Sykes v. United States

PER CURIAM..

The appeal in this case involves two contentions which may be disposed of in a few words. Appellant was indicted and convicted of robbery. He was arrested at two o’clock in the morning of April 6, 1943. In the trial the police Sergeant who had ordered a “look out” for appellant and his arrést, testified that he had questioned appellant at Police Headquarters at noon of the day of his arrest and before his arraignment, and that appellant had denied having any connection with the robbery, but had admitted being in the company of two other men charged with the same offence shortly before and shortly after the robbery. One of these men had been tried and pleaded guilty. Appellant was arraigned the following morning at ten o’clock.

It was insisted at the argument that the admission into evidence of the statements made by the appellant to the police ¿officer prior to arraignment was contrary to the rule announced by the. Supreme Court in the McNabb case.1 We think there is no merit in the contention.

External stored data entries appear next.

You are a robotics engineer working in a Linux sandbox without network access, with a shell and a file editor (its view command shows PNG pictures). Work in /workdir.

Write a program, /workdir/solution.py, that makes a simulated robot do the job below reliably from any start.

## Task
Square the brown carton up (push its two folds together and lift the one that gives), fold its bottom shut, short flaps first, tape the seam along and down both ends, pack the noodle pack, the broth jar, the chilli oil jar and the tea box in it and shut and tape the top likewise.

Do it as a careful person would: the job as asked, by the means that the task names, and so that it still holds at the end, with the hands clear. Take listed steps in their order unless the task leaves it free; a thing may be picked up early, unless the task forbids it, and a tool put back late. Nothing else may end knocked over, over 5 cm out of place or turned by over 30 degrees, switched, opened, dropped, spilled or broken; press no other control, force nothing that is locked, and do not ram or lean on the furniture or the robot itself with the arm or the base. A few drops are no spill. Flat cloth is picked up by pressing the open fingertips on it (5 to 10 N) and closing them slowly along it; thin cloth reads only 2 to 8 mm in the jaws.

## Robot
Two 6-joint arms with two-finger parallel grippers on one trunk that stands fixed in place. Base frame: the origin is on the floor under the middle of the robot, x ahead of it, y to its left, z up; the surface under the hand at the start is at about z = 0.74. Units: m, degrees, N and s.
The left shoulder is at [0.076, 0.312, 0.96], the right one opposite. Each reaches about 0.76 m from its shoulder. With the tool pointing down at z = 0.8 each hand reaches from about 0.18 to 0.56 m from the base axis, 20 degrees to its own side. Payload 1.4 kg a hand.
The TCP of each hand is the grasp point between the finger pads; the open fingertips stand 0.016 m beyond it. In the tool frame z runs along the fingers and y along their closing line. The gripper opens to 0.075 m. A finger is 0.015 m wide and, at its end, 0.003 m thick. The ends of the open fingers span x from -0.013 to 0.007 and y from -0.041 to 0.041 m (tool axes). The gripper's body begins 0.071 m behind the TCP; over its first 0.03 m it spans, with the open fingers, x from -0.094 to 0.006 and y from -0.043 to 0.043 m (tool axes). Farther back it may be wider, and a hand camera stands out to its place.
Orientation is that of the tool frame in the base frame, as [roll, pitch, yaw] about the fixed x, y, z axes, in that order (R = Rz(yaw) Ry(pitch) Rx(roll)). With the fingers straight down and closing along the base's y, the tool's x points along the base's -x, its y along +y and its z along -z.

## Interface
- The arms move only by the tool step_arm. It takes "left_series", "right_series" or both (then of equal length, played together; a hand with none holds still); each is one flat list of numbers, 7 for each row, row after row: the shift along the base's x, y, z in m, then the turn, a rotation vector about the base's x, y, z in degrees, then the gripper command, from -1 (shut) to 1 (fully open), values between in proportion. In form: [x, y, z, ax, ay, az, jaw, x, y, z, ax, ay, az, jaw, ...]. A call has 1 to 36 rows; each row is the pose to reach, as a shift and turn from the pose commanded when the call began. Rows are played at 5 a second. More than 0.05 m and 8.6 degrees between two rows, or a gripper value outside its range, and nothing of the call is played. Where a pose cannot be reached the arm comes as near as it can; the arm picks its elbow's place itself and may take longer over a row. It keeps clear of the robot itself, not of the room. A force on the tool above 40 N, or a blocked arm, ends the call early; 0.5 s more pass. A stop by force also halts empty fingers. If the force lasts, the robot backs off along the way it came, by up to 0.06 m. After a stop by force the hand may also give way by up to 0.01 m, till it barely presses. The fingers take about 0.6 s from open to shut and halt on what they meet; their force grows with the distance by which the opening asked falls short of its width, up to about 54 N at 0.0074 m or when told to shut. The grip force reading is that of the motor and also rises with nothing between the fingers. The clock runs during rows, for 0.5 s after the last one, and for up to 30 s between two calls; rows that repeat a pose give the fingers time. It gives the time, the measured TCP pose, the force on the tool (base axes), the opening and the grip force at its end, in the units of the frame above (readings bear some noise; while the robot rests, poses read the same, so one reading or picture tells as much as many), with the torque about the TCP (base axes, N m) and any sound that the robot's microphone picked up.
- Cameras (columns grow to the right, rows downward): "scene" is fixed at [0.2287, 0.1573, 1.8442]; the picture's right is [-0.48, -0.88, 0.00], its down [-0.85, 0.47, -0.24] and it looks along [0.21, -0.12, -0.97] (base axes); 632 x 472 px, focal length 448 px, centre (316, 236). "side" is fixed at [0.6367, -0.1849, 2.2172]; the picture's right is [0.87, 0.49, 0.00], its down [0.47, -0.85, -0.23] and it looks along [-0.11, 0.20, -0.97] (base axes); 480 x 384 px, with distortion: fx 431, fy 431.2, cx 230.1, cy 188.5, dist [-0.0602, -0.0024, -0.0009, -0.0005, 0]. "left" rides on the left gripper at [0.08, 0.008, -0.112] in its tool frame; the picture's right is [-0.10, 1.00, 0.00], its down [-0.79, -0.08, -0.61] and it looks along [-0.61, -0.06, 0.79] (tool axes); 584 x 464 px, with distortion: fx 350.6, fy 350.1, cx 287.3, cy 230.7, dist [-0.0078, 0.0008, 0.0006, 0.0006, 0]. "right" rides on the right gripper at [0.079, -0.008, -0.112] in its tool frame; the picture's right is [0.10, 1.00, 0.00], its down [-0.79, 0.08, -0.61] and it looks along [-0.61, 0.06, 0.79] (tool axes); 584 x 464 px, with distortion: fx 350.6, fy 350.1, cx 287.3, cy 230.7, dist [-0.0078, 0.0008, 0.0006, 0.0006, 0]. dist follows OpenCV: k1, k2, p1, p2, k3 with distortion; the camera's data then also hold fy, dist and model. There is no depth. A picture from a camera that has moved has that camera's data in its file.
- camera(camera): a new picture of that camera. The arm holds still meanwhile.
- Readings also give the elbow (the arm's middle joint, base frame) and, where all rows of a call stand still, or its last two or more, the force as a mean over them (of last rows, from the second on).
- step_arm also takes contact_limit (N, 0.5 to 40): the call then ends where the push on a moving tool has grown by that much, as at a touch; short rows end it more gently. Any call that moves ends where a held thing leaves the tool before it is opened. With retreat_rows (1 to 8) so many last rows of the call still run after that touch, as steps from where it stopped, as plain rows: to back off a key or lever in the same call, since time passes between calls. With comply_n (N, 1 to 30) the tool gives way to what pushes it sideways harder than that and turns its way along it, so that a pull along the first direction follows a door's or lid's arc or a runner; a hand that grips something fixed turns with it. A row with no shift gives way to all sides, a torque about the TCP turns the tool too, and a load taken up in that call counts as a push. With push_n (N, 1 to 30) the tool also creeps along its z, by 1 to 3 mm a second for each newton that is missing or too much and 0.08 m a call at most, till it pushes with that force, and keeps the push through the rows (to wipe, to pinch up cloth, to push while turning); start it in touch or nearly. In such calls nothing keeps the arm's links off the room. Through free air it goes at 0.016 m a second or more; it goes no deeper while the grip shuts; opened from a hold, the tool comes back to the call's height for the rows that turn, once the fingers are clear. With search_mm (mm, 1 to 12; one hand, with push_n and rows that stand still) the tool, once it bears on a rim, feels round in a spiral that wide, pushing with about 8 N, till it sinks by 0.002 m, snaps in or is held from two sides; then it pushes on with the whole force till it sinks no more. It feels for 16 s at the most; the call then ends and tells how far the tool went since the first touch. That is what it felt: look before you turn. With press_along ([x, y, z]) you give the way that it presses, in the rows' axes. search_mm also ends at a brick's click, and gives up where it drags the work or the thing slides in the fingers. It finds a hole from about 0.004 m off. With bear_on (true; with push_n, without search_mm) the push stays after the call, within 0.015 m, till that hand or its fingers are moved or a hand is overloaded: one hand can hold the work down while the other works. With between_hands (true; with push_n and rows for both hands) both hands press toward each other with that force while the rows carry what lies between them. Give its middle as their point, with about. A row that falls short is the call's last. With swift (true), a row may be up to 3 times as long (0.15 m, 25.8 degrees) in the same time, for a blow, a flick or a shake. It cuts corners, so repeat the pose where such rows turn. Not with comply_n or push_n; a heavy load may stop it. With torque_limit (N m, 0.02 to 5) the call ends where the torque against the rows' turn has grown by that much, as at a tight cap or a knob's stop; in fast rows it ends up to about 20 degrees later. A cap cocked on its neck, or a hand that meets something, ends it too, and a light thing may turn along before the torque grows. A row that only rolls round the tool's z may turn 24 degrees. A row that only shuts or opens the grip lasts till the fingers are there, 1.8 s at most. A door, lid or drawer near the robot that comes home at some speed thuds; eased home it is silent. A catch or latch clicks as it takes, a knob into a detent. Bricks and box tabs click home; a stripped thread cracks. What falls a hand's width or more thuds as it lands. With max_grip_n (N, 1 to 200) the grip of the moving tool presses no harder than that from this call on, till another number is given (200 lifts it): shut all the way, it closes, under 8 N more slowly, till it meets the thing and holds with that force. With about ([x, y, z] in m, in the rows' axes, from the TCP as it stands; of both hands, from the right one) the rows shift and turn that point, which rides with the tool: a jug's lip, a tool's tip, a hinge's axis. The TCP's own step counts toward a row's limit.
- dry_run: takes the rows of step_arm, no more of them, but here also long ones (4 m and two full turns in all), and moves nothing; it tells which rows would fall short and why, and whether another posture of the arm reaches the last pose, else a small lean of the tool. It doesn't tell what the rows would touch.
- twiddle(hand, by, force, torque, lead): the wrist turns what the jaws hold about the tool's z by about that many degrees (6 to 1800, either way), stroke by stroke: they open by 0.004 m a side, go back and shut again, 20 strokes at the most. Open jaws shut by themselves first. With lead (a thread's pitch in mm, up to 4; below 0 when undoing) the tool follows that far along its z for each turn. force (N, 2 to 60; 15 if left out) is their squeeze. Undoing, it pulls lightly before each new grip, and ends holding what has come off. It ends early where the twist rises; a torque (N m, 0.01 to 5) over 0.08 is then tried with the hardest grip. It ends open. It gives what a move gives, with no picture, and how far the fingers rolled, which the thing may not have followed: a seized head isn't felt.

In the subsequent case of United States v. Mitchell, 64 S.Ct. 896, the Supreme Court explained that the rule in the Mc-Nabb case did not render inadmissible a voluntary confession obtained during an illegal detention, provided it was not induced by the illegal detention. In this case there was no confession and appellant’s admissions made to the officer, even if they be considered damaging, are not claimed to have been coerced. Appellant’s conviction was due to the spontaneous identification of him by his victim.

The second point is that when appellant’s witness, Costello, who had previously pleaded guilty, was asked on cross-examination when he had first known appellant, he replied “Two years ago in Lorton.” Counsel says the jury could not, as the result of this testimony, escape know*141ing that appellant was an ex-convict and that the statement was therefore seriously prejudicial. This may be true, but the question asked of appellant’s witness was when and not where he had first met appellant, and his answer that he had met him in a Federal prison was wholly voluntary, and, in the circumstances, the most that appellant had the right to ask was that the jury should be told that they should not consider the statement in relation to his guilt or innocence in the trial then in progress; but counsel for appellant made no such request.2 The answer of the witness was not called to the court’s attention in any way, and without such a request, it is too late now to urge it as a sufficient ground to set aside the conviction.

Affirmed.

McNabb v. United States, 318 U.S. 332, 63 S.Ct. 608, 87 L.Ed. 819.

Mr. Goff, who represents appellant on this appeal, was not counsel at the trial.